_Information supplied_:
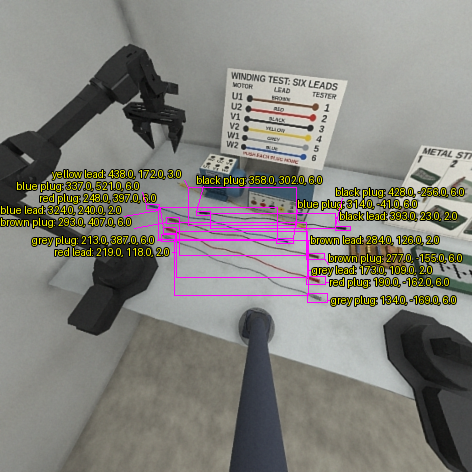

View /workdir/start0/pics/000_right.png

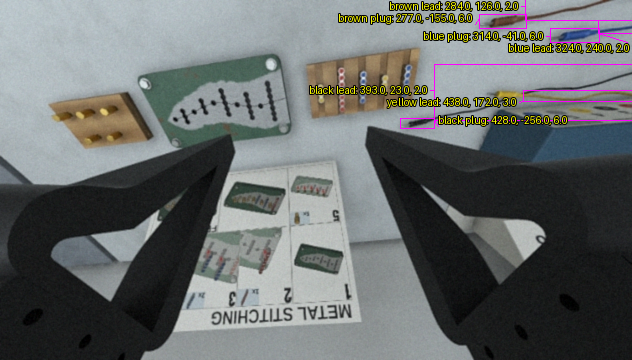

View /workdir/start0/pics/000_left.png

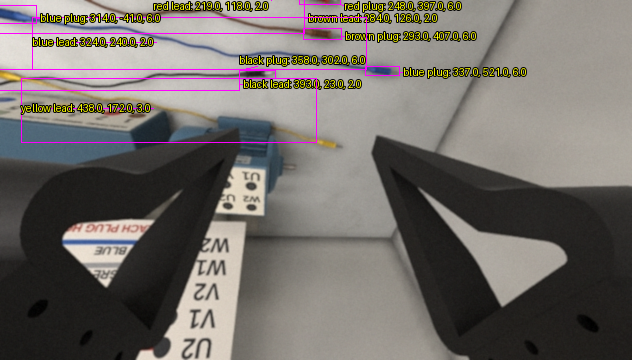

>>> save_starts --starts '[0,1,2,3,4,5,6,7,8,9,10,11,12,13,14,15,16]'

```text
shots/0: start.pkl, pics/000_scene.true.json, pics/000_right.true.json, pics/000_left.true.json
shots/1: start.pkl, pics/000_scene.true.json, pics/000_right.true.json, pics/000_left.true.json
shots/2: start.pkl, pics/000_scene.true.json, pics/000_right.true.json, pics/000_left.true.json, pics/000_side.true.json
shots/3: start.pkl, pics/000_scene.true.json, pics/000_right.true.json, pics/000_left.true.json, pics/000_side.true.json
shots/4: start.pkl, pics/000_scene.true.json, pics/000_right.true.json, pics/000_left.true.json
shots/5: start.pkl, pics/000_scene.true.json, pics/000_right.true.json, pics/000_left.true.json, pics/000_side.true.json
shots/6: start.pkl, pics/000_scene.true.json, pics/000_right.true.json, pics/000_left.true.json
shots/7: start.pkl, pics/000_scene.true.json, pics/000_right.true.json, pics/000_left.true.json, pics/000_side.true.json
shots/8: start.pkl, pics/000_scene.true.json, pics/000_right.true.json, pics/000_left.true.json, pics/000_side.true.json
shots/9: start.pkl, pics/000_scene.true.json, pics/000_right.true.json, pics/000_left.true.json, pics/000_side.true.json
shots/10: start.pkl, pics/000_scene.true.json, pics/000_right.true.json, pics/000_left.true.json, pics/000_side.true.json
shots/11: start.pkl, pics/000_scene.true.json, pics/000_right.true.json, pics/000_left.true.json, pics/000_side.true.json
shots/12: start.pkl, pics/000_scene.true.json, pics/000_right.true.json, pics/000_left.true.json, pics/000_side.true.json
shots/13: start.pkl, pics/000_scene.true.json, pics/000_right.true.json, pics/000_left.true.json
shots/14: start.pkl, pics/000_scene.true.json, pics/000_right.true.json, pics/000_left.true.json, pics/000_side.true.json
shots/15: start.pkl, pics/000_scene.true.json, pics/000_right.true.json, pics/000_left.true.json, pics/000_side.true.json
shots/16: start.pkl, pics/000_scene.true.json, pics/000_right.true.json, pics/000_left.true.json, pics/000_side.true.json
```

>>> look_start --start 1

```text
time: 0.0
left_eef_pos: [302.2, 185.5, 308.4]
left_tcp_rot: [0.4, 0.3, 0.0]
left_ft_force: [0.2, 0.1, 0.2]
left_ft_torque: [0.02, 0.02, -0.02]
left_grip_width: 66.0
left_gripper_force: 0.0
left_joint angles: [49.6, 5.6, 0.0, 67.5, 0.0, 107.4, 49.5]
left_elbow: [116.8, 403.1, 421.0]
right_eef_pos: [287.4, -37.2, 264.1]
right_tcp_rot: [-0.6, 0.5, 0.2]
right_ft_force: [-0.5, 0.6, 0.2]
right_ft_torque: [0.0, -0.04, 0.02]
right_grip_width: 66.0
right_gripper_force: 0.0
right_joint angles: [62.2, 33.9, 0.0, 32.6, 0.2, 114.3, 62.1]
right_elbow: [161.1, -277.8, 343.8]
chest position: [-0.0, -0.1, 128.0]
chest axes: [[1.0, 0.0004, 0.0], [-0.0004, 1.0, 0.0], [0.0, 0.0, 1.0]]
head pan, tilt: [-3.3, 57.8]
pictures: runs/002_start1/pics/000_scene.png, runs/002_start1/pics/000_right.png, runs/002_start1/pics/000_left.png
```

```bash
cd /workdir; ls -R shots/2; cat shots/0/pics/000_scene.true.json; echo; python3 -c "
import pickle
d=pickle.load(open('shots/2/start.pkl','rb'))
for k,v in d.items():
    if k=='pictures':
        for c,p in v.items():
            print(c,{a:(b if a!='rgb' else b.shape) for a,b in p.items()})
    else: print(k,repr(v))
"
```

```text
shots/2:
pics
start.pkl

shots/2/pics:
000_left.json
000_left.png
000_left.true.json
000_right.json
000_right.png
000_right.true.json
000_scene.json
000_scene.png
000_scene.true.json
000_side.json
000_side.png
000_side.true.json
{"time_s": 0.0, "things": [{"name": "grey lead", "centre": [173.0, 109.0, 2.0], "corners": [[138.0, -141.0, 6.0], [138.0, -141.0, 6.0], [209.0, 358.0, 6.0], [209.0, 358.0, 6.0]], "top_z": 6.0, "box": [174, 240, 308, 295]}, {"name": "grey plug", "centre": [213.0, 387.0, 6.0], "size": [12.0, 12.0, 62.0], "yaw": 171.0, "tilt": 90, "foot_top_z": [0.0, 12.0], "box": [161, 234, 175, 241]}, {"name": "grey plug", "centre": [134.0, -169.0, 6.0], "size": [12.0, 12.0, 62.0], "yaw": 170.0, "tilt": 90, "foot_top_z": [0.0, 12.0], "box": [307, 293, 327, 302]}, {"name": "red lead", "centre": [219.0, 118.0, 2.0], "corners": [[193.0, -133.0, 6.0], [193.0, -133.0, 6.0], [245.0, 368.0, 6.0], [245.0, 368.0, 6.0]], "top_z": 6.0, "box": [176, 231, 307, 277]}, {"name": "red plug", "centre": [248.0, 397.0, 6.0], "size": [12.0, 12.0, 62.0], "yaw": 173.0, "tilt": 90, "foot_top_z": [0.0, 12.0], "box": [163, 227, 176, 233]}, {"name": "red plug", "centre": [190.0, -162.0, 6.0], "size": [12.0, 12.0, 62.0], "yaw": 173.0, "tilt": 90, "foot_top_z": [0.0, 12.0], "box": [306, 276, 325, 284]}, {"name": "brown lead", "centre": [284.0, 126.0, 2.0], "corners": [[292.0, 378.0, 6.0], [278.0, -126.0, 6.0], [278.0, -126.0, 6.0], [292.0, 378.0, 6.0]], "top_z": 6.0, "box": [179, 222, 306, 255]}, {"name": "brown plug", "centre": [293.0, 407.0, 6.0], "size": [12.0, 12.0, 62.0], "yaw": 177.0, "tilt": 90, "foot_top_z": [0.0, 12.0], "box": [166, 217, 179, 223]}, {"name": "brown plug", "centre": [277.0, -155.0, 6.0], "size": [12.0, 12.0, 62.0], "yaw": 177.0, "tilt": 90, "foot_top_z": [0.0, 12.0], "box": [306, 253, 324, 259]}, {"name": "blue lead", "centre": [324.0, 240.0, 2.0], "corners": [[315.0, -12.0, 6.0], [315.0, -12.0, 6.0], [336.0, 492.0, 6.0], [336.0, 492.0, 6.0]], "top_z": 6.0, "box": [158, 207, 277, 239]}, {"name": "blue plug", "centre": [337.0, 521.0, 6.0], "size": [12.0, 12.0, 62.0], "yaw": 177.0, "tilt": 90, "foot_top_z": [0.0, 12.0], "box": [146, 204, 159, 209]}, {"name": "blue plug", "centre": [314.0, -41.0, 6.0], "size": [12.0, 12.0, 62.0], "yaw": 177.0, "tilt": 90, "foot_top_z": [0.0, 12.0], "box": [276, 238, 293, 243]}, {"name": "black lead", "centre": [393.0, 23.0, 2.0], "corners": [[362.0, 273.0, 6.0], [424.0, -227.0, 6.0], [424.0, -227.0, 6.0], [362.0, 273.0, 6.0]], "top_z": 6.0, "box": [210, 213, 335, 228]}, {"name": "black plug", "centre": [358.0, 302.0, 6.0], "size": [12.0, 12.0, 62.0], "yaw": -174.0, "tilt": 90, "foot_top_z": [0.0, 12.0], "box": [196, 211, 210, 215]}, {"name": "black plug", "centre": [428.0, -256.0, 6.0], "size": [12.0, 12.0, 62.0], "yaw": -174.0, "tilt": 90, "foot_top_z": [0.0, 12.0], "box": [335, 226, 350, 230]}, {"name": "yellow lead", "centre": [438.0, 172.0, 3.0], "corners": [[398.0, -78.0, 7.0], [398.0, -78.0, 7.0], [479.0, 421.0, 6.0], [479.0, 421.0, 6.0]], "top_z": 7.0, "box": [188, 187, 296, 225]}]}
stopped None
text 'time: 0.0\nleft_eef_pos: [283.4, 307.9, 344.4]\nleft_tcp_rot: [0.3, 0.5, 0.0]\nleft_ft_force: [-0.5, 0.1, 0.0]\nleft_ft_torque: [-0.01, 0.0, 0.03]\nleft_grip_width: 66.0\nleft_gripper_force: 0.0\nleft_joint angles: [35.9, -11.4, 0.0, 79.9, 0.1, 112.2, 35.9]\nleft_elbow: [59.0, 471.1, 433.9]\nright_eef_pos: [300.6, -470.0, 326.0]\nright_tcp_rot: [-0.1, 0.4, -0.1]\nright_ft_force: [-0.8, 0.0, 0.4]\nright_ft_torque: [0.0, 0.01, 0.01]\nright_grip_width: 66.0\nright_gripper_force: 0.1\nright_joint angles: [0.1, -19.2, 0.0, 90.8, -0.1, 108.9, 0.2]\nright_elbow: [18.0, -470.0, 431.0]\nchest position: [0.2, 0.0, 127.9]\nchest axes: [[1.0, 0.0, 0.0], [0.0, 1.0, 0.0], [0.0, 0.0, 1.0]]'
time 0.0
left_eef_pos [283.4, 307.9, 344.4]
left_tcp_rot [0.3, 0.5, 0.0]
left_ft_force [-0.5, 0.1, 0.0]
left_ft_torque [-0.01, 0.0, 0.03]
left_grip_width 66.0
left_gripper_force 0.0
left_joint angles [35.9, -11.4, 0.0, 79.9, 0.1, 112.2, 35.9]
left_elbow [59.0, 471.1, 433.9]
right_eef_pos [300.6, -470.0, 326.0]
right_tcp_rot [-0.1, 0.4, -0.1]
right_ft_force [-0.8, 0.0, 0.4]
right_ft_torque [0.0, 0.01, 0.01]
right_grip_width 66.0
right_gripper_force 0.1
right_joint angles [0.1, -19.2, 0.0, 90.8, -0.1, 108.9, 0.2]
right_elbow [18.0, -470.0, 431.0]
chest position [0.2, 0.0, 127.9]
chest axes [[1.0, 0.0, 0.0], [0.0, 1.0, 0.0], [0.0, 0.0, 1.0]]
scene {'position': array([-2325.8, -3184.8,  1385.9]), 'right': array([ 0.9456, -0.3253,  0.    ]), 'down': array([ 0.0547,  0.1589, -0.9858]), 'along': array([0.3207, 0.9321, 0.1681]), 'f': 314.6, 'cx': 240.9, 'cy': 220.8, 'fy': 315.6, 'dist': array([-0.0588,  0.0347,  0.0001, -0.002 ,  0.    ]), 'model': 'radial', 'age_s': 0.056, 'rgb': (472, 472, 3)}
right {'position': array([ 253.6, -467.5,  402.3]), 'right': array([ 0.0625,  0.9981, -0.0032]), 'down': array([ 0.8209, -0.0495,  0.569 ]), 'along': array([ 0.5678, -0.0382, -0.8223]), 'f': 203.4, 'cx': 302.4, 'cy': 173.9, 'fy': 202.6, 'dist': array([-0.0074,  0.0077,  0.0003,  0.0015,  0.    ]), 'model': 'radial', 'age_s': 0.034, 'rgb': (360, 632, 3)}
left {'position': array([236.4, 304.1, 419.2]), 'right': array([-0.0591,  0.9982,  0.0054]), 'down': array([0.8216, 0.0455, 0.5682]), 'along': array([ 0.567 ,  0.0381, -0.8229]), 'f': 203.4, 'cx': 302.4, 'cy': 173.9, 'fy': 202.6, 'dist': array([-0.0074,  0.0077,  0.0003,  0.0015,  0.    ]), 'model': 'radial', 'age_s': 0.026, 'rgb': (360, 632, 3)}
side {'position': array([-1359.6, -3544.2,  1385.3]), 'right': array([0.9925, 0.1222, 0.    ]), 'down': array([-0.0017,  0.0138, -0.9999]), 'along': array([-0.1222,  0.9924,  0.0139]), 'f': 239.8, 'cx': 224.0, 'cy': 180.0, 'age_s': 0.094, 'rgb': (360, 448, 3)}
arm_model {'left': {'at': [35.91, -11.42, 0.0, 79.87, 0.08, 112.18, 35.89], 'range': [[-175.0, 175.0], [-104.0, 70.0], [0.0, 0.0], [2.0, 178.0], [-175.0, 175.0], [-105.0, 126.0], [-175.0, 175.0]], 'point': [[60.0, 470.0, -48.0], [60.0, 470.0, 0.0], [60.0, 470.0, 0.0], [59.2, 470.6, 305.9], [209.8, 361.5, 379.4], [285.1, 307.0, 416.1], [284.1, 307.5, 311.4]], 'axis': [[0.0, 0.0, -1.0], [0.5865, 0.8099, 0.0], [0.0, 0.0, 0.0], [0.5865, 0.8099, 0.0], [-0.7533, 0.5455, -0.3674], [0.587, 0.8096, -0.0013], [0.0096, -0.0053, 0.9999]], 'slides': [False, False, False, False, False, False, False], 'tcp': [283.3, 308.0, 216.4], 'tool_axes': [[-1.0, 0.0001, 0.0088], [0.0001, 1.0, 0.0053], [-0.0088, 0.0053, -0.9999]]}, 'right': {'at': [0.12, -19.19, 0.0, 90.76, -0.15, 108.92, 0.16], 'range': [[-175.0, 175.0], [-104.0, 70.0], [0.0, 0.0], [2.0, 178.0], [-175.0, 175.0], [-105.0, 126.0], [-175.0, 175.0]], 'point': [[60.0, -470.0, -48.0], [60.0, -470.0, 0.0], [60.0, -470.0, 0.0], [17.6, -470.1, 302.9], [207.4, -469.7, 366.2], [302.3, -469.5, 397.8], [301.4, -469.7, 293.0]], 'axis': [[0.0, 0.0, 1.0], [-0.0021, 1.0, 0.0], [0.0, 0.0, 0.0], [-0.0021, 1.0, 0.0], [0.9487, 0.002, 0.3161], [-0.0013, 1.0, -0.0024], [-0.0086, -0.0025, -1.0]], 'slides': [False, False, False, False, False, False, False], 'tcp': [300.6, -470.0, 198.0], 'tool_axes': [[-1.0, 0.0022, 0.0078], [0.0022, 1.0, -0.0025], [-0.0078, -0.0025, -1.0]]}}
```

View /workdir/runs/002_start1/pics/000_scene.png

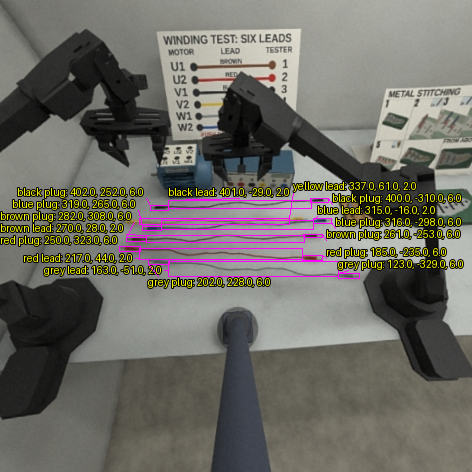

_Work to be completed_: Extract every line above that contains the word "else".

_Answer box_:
            print(c,{a:(b if a!='rgb' else b.shape) for a,b in p.items()})
    else: print(k,repr(v))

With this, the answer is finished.